Voilà le précis du poëme; il est long et ne dit pas tout: mais on trouvera semées dans les notes les idées qui manquent ici; l'application en sera plus facile et moins éloignée que si on les eût fait entrer dans ce discours préliminaire, et qu'il eût ensuite fallu les transporter et les appliquer de mémoire, en lisant le poëme.

De la traduction.—Comme on a beaucoup parlé des traductions, je n'en dirai qu'un mot en finissant, pour ne pas paraître mépriser ce genre de travail, ou l'estimer plus qu'il ne vaut.

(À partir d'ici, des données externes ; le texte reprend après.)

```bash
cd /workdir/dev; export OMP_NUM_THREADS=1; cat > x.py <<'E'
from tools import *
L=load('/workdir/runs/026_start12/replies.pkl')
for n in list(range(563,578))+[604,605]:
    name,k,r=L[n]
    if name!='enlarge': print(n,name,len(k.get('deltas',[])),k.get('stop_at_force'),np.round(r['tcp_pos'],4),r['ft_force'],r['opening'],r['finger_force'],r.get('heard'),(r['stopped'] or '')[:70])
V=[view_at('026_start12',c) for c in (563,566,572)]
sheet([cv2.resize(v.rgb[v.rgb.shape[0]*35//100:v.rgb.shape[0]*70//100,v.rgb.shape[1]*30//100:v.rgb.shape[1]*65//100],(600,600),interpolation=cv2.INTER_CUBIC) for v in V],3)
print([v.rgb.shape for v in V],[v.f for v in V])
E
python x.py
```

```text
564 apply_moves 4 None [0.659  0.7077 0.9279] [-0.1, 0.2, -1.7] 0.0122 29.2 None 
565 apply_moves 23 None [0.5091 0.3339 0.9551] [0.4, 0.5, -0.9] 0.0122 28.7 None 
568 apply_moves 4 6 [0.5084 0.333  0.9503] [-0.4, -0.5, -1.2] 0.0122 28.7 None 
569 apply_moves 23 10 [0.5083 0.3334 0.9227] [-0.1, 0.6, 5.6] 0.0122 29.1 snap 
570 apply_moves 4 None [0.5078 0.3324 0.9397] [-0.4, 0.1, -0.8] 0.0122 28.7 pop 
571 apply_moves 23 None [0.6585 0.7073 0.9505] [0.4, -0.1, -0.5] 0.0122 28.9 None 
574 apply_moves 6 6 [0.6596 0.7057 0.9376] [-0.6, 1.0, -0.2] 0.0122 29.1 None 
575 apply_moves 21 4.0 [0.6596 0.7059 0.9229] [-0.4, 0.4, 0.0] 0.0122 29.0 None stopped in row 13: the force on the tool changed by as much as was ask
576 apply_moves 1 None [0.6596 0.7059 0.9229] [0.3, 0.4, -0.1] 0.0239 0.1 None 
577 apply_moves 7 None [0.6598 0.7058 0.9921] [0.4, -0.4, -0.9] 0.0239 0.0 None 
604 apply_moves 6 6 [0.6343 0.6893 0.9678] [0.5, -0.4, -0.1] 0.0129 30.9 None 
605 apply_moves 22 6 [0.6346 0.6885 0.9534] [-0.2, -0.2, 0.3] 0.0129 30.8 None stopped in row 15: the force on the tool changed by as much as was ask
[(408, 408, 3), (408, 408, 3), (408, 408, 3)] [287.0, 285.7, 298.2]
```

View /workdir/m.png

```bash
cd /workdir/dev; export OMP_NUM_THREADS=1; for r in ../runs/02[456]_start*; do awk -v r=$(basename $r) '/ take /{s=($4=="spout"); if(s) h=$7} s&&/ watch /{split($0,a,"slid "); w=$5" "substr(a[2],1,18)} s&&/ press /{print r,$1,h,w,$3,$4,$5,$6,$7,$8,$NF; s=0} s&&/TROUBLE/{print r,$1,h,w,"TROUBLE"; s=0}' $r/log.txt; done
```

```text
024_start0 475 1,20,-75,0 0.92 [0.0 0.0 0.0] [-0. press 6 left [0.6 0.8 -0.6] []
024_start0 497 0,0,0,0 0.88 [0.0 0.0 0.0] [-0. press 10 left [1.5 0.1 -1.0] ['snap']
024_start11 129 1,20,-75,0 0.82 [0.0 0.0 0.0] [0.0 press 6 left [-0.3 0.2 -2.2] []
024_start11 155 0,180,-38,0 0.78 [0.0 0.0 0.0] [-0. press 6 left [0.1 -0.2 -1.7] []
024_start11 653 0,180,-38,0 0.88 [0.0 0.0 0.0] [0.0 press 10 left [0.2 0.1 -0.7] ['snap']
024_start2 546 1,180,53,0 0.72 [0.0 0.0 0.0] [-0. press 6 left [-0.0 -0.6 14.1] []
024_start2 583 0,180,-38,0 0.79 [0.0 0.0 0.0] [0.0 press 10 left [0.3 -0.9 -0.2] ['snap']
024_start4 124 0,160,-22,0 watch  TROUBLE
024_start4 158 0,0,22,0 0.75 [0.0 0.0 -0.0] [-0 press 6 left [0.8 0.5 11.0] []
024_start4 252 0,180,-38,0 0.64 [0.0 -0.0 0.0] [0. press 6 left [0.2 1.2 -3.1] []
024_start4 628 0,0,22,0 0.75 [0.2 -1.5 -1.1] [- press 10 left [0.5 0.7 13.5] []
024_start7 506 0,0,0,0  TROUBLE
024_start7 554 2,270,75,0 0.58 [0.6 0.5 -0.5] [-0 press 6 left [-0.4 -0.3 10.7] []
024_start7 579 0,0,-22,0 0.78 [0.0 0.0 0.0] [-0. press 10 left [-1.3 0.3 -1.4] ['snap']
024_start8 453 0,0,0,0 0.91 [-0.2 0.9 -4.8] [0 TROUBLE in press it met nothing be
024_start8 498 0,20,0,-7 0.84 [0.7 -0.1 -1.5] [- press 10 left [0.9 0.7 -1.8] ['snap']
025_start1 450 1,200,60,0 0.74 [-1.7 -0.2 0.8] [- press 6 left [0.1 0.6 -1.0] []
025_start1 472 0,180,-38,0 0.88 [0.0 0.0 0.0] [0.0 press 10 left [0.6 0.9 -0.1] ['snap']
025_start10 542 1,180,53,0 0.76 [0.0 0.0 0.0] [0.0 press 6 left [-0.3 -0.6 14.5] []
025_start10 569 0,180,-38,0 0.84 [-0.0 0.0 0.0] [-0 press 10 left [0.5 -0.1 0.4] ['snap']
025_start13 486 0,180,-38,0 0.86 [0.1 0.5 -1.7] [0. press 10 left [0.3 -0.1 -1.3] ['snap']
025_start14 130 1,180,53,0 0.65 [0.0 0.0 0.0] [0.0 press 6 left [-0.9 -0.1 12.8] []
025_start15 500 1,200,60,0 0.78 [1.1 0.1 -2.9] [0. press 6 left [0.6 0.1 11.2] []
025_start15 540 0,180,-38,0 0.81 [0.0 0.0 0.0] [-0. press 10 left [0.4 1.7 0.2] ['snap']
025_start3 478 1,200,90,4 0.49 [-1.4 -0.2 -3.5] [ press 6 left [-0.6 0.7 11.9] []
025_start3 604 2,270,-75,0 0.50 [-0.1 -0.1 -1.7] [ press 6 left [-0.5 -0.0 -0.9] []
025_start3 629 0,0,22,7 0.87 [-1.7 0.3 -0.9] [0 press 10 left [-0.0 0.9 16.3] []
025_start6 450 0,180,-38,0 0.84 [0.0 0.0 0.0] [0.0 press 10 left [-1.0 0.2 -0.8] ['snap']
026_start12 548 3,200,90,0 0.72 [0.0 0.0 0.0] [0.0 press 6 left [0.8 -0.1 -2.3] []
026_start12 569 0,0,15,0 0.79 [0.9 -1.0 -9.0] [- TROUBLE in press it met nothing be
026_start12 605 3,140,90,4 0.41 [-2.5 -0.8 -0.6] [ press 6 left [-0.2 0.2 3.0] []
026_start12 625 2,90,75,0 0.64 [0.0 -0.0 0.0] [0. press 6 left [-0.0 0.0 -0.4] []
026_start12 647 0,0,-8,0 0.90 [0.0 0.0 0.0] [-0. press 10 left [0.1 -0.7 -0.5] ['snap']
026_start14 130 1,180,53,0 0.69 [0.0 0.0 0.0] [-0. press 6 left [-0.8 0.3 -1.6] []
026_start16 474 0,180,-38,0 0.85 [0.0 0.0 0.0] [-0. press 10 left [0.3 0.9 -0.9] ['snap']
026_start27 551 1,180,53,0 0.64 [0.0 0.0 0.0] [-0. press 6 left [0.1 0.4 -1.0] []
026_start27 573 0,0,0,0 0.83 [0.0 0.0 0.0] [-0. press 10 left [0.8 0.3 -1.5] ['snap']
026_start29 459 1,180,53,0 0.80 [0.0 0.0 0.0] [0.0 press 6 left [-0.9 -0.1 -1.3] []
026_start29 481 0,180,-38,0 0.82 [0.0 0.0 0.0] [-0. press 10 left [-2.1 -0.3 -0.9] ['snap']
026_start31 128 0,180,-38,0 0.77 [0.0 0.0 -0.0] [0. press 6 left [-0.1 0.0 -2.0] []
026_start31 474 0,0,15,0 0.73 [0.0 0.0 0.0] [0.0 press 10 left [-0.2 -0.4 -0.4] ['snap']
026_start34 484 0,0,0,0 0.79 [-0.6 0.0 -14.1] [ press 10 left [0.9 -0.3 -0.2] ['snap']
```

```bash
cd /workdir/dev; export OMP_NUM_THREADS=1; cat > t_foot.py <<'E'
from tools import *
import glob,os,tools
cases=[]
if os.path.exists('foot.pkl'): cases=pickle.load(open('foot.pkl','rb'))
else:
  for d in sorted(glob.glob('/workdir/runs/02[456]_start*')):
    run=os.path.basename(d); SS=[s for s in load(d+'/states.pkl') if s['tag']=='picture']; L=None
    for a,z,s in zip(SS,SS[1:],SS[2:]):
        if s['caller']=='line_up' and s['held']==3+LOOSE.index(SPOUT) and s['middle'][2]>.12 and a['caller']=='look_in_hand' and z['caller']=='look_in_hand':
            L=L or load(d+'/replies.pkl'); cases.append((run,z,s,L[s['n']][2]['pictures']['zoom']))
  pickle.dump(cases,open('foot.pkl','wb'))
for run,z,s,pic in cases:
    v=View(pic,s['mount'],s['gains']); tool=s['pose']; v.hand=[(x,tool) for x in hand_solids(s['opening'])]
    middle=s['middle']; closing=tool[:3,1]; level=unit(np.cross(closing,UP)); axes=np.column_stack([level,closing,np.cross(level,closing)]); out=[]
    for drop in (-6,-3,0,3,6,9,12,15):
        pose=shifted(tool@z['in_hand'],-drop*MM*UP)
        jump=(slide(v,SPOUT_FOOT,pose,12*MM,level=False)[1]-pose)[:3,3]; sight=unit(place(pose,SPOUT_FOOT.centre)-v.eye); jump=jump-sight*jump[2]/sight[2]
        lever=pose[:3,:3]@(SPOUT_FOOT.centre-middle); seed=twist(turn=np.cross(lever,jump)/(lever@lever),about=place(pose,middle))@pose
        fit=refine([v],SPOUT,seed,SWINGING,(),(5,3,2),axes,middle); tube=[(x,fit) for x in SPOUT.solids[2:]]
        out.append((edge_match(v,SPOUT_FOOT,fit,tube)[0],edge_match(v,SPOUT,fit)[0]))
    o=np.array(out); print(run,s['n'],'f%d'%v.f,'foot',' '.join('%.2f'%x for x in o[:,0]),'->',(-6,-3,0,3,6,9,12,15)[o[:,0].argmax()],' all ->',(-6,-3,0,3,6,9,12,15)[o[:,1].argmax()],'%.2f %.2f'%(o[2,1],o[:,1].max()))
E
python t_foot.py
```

J'ai donc pensé qu'elles devraient servir également à la gloire du poëte qu'on traduit, et au progrès de la langue dans laquelle on traduit; et ce n'est pourtant point là qu'il faut lire un poëte, car les traductions éclairent les défauts et éteignent les beautés; mais on peut assurer qu'elles perfectionnent le langage.

En effet, la langue française ne recevra toute sa perfection qu'en allant chez ses voisins pour commercer et pour reconnaître ses vraies richesses; en fouillant dans l'antiquité à qui elle doit son premier levain, et en cherchant les limites qui la séparent des autres langues. La traduction seule lui rendra de tels services. Un idiome étranger, proposant toujours des tours de force à un habile traducteur, le tâte pour ainsi dire en tous les sens: bientôt il sait tout ce que peut ou ne peut pas sa langue; il épuise ses ressources, mais il augmente ses forces, surtout lorsqu'il traduit les ouvrages d'imagination, qui secouent les entraves de la construction grammaticale, et donnent des ailes au langage.

Notre langue n'étant qu'un métal d'alliage, il faut la dompter par le travail, afin d'incorporer ses divers éléments. Sans doute elle n'acquerra jamais ce principe d'unité qui fait la force et la richesse du grec; mais elle pourra peut-être un jour s'approcher de la souplesse et de l'abondance de la langue italienne, qui traduit avec tant de bonheur. Quand une langue a reçu toute sa perfection, les traductions y sont aisées à faire et n'apportent plus que des pensées.

Puisqu'on va parcourir des lieux peuplés d'ombres, de mânes et de fantômes, il est bon de dire un mot sur ce que les anciens entendaient par ces expressions.

De l'état des morts.—Ils distinguaient après la mort, l'âme, le corps et l'ombre.

L'âme était une portion de l'esprit qui anime l'univers, une subtile quintessence, un rayon très-épuré: mais c'était toujours de la matière; et quoiqu'elle ne tombât point sous les sens, on ne la croyait pas pur esprit: tout alors avait une forme et occupait un lieu quelconque. Seulement on lui donnait quelquefois la figure d'un papillon qui s'échappe de la bouche d'un mourant, pour exprimer son excessive légèreté, et non pour assigner sa véritable forme, qui n'était pas déterminée.

Mais l'ombre différait de l'âme, en ce qu'elle retenait la figure et l'apparence du corps. Elle en était le spectre, le simulacre, le fantôme; et, bien qu'elle fût d'une matière assez ténue pour échapper au toucher, cependant elle était visible et conservait les idées, les goûts et les affections que le mort avait eus dans sa vie.

Les noms d'ombre, de spectre, de simulacre et de fantôme signifient donc tous image et représentation de l'homme.